An Untamed State is a novel of privilege in the face of crushing poverty, and of the lawless anger that corrupt governments produce. It is the story of a willful woman attempting to find her way back to the person she once was, and of how redemption is found in the most unexpected of places.

I’m having a difficult time writing about the novel, which is unsurprising since I’m pretty sure that my usually low blood pressure was elevated to unhealthy levels while I was reading it. On every level –plotting, pacing, dialogue, characterization — the novel is pitch perfect. The subject matter simply makes it extraordinary difficult to read. An Untamed State is photo (87)an important book, because it lays bare the traumas —  emotional, sexual, racial, economic — that we don’t like to think about because of their painful nature.

One of my favorite people once asked me why I (sometimes) read fiction that’s so dark, that imagines such terrible things — isn’t there enough violence and sorrow in the world already? The news — no matter where you live — seems always to be showing us some new predator, some new house of horrors. No hometown is safe, not mine and not yours. People are ferocious creatures.

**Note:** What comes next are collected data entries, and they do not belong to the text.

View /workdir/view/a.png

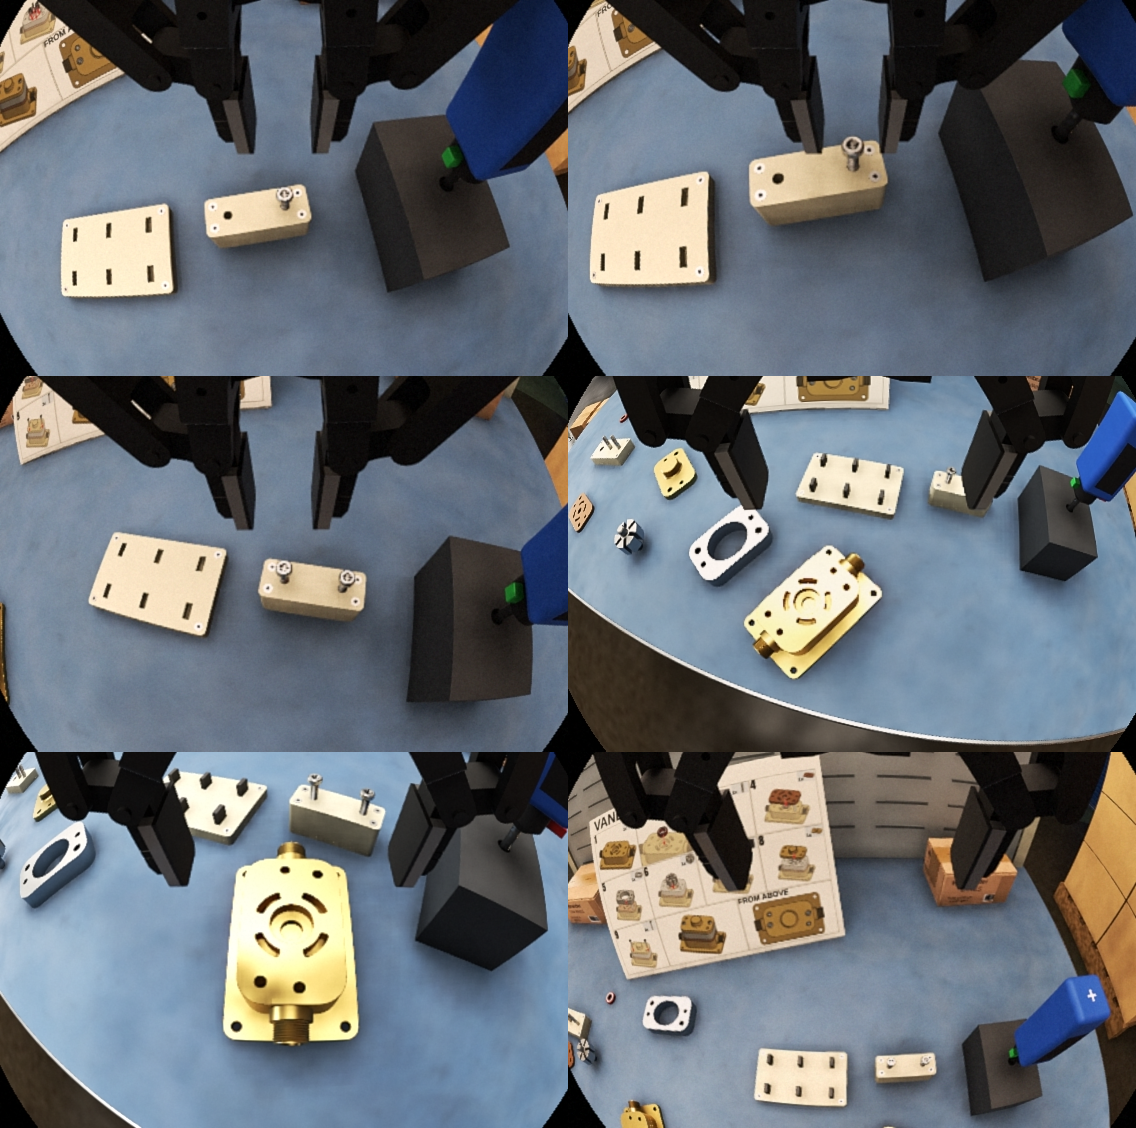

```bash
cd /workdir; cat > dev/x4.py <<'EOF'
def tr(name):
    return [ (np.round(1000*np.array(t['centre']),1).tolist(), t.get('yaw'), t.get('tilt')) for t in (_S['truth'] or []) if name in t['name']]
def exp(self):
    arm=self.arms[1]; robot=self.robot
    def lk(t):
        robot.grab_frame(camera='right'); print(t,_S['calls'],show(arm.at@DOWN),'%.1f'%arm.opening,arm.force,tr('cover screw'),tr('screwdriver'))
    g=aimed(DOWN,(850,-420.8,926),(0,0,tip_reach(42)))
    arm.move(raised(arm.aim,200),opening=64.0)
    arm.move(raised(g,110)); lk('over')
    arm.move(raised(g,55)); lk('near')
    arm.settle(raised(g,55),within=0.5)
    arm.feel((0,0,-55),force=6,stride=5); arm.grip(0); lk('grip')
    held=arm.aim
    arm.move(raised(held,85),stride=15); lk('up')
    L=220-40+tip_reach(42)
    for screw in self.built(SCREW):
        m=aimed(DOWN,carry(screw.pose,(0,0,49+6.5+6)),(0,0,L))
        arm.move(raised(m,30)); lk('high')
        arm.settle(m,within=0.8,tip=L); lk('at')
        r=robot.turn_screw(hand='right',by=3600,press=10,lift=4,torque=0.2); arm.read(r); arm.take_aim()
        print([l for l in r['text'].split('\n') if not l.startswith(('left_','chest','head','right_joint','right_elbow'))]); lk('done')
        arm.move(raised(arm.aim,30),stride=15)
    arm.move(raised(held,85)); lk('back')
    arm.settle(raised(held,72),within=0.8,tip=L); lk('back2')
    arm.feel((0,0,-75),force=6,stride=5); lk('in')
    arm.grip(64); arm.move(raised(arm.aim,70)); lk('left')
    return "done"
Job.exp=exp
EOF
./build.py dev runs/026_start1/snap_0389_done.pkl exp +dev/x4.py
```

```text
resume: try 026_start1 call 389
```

It’s a valid question, and I’ve struggled to find the right answer. I don’t read horror (rest easy, I’m not talking about Stephen King) or watch torture-porn (Saw, etc.) because I take no pleasure in being frightened, in watching the pain of others; it seems to me that no-one is served by that kind of violence. And I cannot watch those police procedurals that show only the aftermath of violence. I believe the creators of these shows have good intentions: to try to offer even a small measure of justice for victims and to draw attention to the impact and extent of sexual violence, but these shows never tell the full story.

But books like An Untamed State, Louise Erdich’s The Round House, and Evie Wyld’s All the Birds, Singing (and there are many more) give voice to victims and survivors of violence, particularly sexual violence, which has been so deeply stigmatized for so very long. We cannot expect real-life survivors to relive or retell their experiences for us — though we should be very, very grateful when they do — and so fiction offers us a way to empathize with survivors without infringing on their privacy. Fiction gives us access to thoughts and emotions with nuance and depth that can’t be conveyed on a screen; books contain enough pages to tell what comes after, and what came before.

Rory, in her review of Cynthia Bond’s Ruby (another difficult-but-necessary novel), pointed to an essay by Ms. Bond in which she discussed her own experience (scroll down to find the essay), and these words have stayed with me every since: “Somewhere along the way, working with at risk and homeless youth in Los Angeles for 15 years, living with my own abuse, and hearing stories of such pain and torment, I thought—If you can bear to have lived it, I can at least bear to listen.”

Exactly. I read An Untamed State because somewhere out there, someone has lived it. And I can at least bear to listen.

* I received a copy of this book from the publisher in exchange for an honest review.